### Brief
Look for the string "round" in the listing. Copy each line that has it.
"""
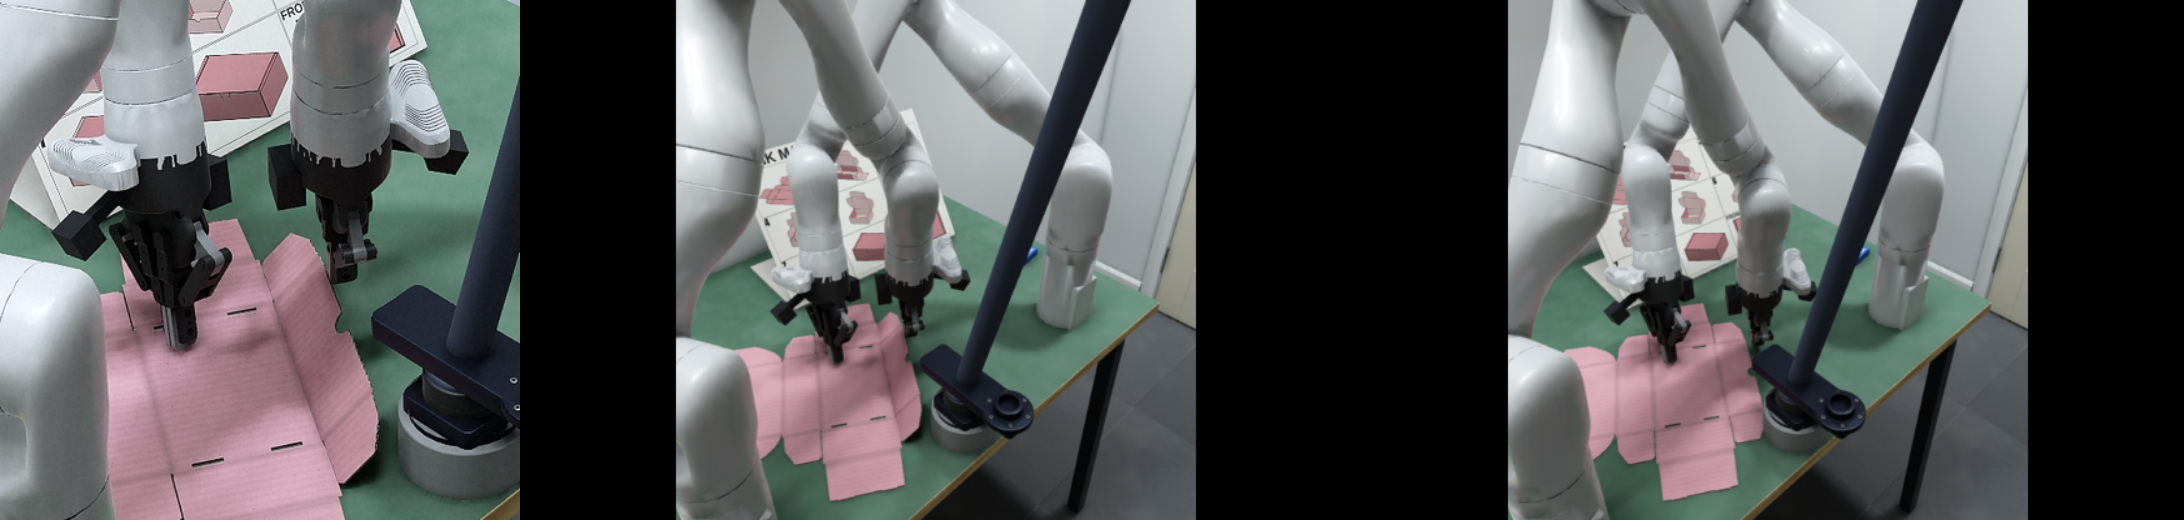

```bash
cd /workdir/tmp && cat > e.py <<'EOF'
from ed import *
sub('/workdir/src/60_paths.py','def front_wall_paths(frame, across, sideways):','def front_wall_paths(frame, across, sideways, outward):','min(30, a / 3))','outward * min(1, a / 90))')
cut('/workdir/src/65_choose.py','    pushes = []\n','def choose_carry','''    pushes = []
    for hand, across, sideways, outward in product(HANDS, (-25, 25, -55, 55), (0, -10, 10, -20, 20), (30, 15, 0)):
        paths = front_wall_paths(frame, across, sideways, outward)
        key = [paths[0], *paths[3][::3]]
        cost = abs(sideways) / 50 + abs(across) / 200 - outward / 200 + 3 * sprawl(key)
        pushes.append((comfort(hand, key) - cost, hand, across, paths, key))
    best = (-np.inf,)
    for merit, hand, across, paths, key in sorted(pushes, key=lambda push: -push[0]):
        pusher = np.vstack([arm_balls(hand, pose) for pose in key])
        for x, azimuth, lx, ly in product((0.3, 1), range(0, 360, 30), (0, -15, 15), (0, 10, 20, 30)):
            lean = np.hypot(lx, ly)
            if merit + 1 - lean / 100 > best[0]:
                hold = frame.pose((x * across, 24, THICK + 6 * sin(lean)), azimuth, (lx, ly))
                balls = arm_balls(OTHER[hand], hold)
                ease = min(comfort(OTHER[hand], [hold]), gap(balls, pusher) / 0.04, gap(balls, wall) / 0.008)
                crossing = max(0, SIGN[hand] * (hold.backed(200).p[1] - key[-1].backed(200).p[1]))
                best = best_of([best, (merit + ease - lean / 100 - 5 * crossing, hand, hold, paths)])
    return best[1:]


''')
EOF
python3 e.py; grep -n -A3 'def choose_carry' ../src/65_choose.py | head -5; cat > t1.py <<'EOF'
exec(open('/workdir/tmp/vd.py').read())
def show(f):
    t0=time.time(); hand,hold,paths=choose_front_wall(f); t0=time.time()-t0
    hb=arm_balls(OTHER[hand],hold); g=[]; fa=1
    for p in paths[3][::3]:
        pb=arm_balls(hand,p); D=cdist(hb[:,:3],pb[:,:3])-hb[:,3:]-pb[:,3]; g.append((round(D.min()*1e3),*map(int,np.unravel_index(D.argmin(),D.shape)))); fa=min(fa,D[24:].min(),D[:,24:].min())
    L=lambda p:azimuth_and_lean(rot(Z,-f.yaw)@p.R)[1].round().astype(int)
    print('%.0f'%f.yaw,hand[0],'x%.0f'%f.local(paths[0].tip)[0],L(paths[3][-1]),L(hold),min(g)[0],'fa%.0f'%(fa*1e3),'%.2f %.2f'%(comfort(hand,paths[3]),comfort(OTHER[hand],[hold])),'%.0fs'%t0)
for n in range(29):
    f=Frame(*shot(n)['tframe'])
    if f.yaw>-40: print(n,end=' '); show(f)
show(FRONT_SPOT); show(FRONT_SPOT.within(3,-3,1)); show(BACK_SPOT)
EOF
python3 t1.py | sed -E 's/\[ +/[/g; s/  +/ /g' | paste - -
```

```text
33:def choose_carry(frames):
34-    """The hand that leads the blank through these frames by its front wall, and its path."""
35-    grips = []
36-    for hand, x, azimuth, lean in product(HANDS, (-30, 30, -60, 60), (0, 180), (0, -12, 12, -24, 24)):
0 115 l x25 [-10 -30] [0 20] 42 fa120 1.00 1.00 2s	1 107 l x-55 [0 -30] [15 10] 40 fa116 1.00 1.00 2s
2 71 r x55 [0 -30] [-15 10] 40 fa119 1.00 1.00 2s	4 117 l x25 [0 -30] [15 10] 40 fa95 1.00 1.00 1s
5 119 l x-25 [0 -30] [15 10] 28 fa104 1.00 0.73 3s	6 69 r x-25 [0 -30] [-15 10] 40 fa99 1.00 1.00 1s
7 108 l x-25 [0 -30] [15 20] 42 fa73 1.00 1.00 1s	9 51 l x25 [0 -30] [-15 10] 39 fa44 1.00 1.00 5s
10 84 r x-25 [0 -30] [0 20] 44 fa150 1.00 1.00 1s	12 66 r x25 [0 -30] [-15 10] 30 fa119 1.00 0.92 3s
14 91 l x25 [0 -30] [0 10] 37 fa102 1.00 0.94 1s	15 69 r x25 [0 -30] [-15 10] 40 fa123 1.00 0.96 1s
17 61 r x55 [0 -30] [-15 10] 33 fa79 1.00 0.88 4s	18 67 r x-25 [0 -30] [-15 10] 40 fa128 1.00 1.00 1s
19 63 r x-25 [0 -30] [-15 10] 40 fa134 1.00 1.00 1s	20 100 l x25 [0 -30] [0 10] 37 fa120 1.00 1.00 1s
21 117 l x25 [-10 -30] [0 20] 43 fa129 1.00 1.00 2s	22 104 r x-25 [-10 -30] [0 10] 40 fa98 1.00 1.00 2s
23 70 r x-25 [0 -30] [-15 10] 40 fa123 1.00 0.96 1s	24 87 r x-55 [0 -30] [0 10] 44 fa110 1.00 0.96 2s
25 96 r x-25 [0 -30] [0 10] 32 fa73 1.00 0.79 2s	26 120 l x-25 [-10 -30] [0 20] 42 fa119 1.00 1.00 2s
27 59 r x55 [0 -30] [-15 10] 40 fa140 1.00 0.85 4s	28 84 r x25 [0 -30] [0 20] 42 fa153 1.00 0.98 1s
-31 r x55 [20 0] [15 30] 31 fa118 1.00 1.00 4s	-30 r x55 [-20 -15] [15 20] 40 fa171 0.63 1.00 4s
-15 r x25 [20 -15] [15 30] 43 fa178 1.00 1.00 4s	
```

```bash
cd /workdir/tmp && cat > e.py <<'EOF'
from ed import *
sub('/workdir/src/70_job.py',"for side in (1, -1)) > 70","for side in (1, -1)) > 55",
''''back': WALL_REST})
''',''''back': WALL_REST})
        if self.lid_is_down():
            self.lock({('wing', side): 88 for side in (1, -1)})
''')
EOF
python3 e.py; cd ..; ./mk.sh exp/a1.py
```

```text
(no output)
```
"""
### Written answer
        pb=arm_balls(hand,p); D=cdist(hb[:,:3],pb[:,:3])-hb[:,3:]-pb[:,3]; g.append((round(D.min()*1e3),*map(int,np.unravel_index(D.argmin(),D.shape)))); fa=min(fa,D[24:].min(),D[:,24:].min())
    L=lambda p:azimuth_and_lean(rot(Z,-f.yaw)@p.R)[1].round().astype(int)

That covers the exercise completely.